This is a very beginner question on Git. I am following along the book here and website here with respect to branching and merging.
I have a readme file on github that I pull onto my local machine where i create a branch, update the readme file and attempt to merge it back to the main/origin. I cant seem to get the last step right and i would appreciate any pointers.
$ git add README.md
# Creates a commit
$ git commit -m 'first commit of the day'
# Pushes the commit to github - no issues
$ git push
# Create and checkout a branch called issue-1
$ git branch issue-1
$ git checkout issue-1
Its at this point i update the readme file with an additional line of text, something like "hello world"
# Assume I am still on the branch, I commit my changes
$ git commit --all -m "Completed issue; issue 1 closed"
# Now i check out the main portion of my project that i want to merge my
# changes into and I merge this into my main project origin.
$ git checkout origin
# Note: switching to 'origin'.
# You are in 'detached HEAD' state. You can look around, make experimental
# changes and commit them, and you can discard any commits you make in
# this state without impacting any branch.....
$ git merge issue-1
# Updating 0ad9cb3..8f0455d
# Fast-forward
# README.md | 1
# 1 file changed, 1 insertion( )
This doesn't actually merge my changes into the main project. If i attempt to push it back to github:
$ git push
# fatal: You are not currently on a branch.
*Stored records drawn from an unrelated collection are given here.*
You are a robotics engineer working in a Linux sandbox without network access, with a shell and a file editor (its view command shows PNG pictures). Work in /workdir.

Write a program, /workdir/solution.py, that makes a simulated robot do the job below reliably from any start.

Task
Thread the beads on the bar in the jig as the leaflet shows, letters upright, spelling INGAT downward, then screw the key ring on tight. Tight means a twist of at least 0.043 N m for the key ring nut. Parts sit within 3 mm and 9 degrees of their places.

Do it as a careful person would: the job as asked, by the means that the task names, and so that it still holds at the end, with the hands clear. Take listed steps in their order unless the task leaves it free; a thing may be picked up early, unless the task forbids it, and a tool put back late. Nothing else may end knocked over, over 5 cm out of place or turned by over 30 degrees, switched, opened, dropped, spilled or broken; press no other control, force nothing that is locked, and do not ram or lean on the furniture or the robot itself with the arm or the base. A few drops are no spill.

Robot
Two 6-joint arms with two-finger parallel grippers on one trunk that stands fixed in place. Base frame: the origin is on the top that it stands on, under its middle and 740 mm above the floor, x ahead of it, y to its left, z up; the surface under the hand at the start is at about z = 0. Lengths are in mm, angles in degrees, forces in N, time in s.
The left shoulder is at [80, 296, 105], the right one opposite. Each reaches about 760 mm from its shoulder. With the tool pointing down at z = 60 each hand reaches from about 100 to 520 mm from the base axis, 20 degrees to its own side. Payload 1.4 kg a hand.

# To push the history leading to the current (detached HEAD)
# state now, use
git push origin HEAD:<name-of-remote-branch>
CodePudding user response:
You want to go back from branch issue-1
to master
or main
.
You should do git checkout master
or git checkout main
instead of git checkout origin
.
origin
is the name of the remote (which is GitHub in your case). Not the name of a branch.